The system is optimized for specimens fully contained within a 25 mm diameter spherical volume. For highest-resolution 3D imaging (0.08 mm isotropic), samples should be ≤18 mm in all dimensions to maintain signal uniformity and minimize susceptibility-induced distortions.
Does the system support diffusion-weighted imaging (DWI) or functional MRI (fMRI)?
While not equipped with ultra-fast EPI readouts or physiological monitoring interfaces, the programmable gradient controller and CPMG sequence module enable basic diffusion-sensitized acquisitions (b-values up to ~1000 s/mm²) for apparent diffusion coefficient (ADC) mapping in static tissues.
Can third-party software (e.g., AFNI, FSL) process HT-3DNMR-25 data?
Yes—raw k-space data and reconstructed NIfTI volumes are natively exportable.
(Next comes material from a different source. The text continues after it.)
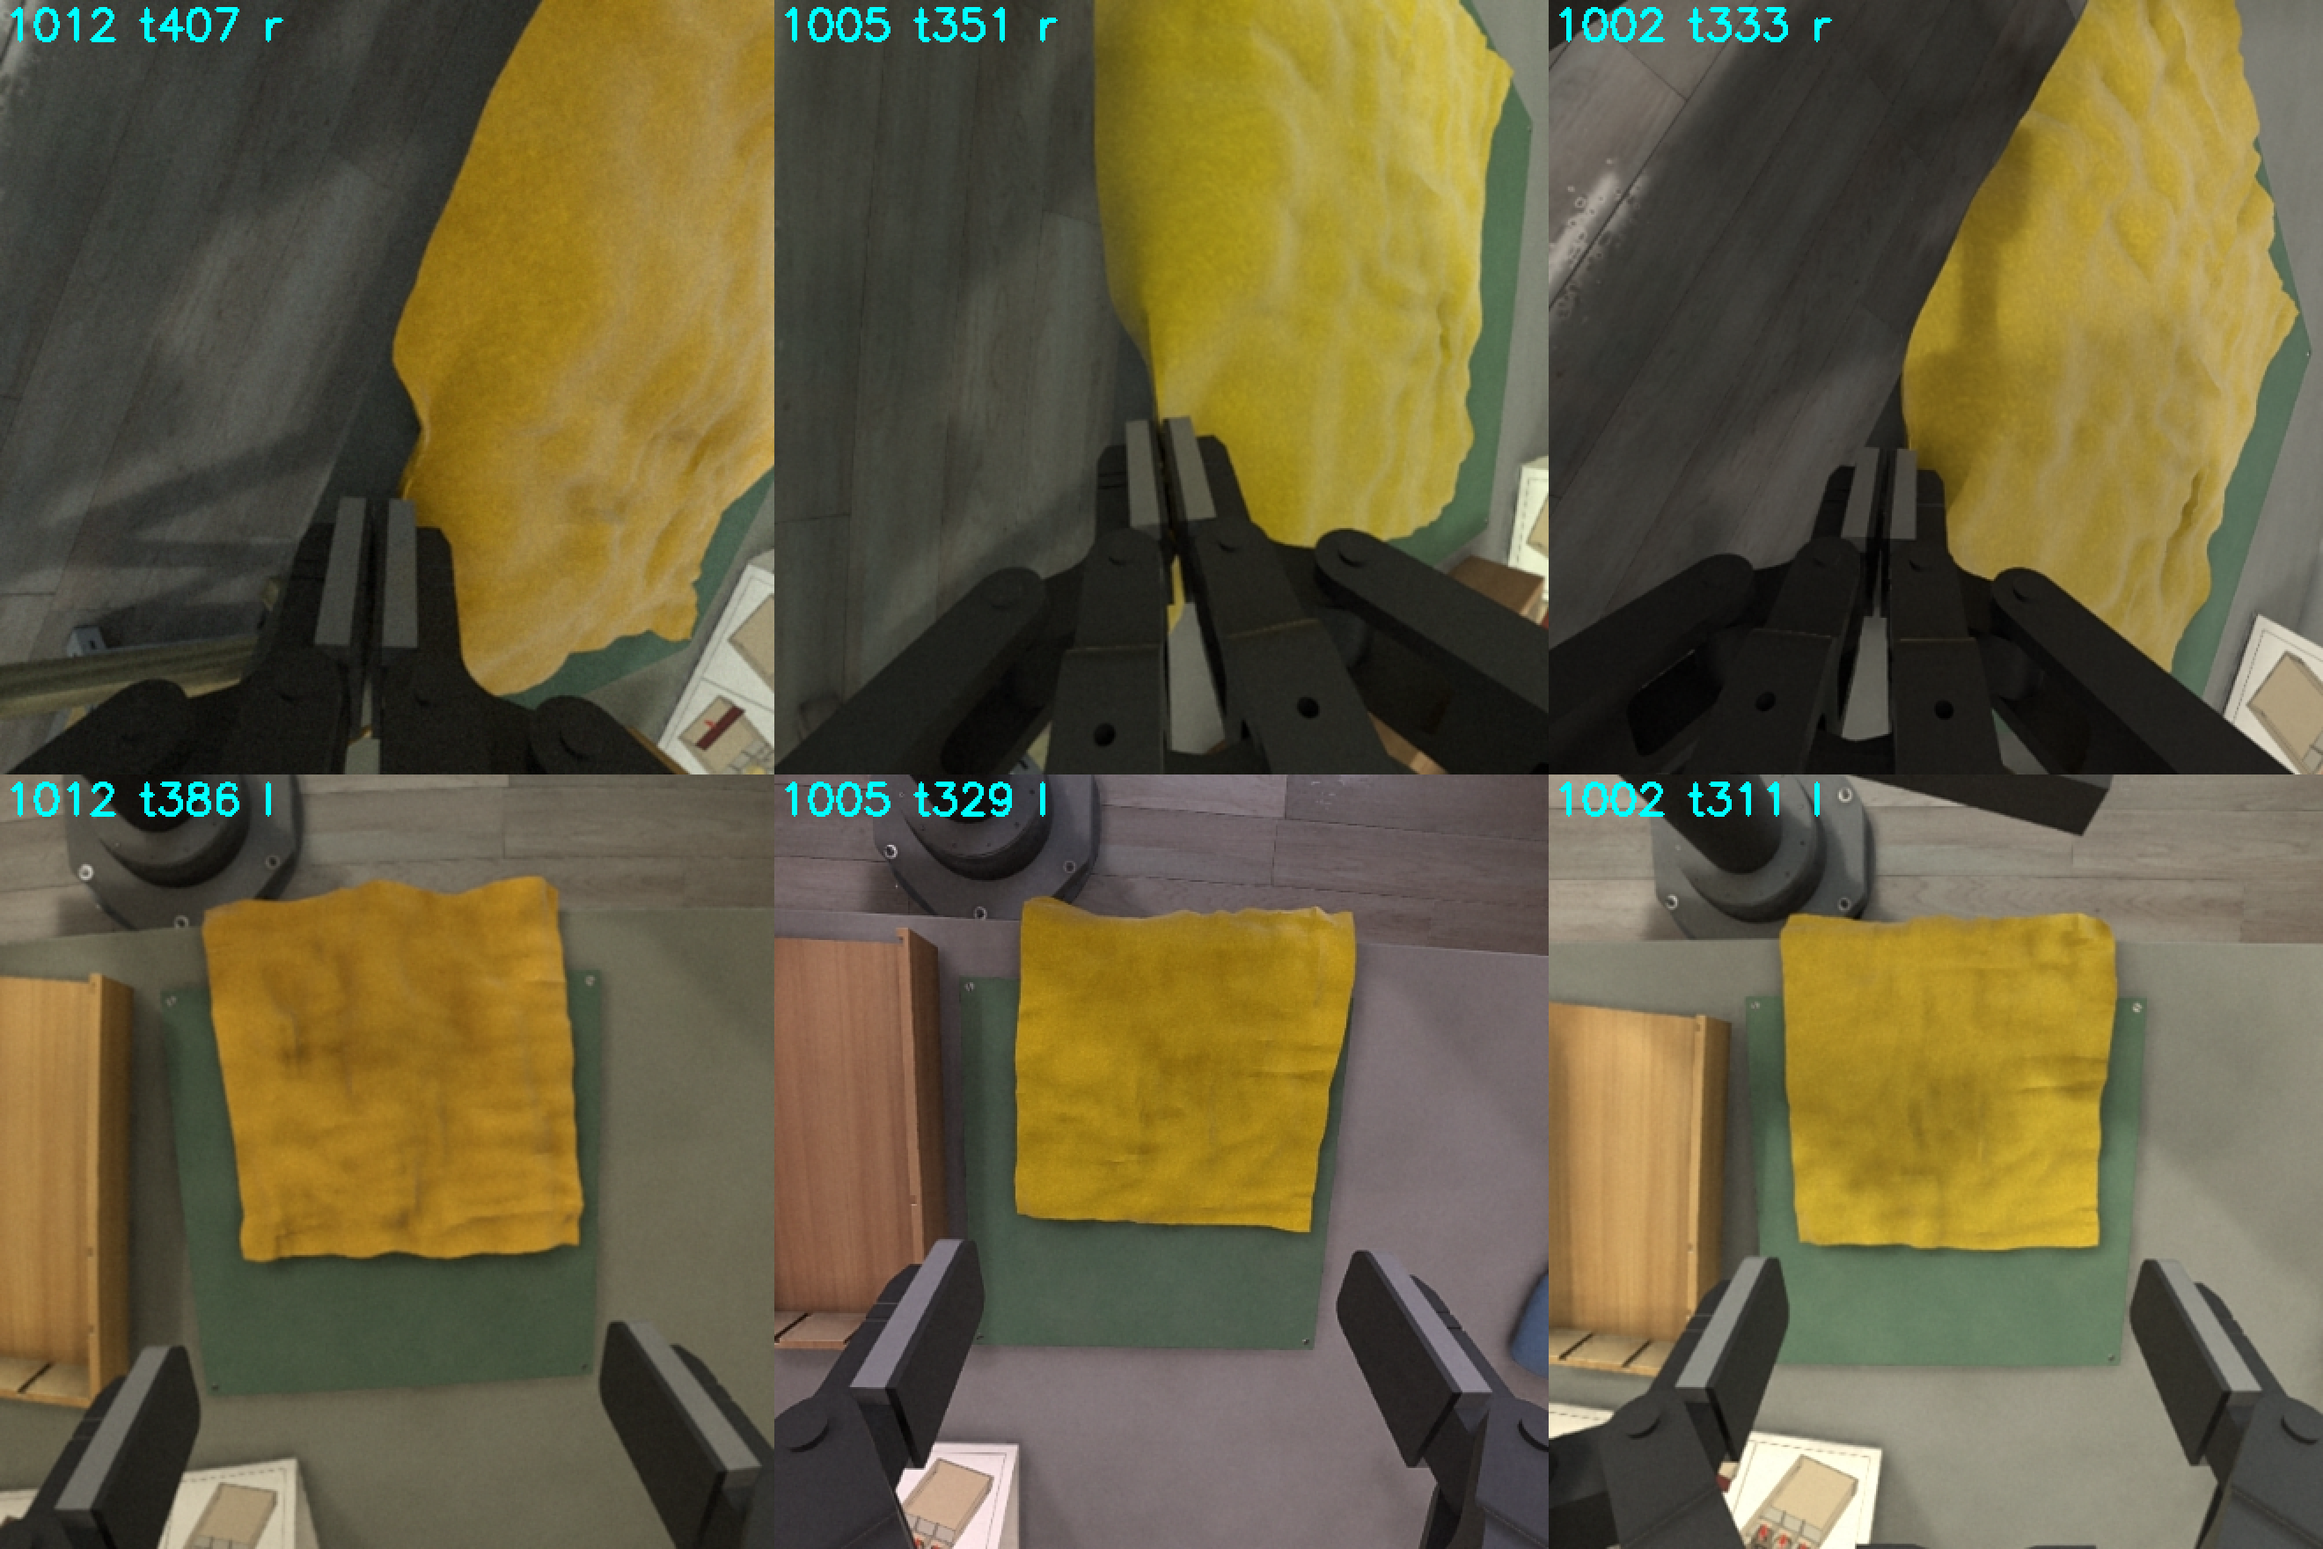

Metadata headers include BIDS-compatible fields (RepetitionTime, EchoTime, FlipAngle), facilitating pipeline integration.
Is remote operation supported?
The acquisition workstation supports SSH access and VNC-based GUI forwarding, allowing secure off-site experiment setup and monitoring via institutional networks.
What maintenance is required beyond routine calibration?
No cryogens or vacuum pumps are used. Annual gradient linearity verification and RF probe tuning are recommended; HTNMR provides traceable calibration phantoms and SOP documentation aligned with ISO 10993-18 for biomedical device validation.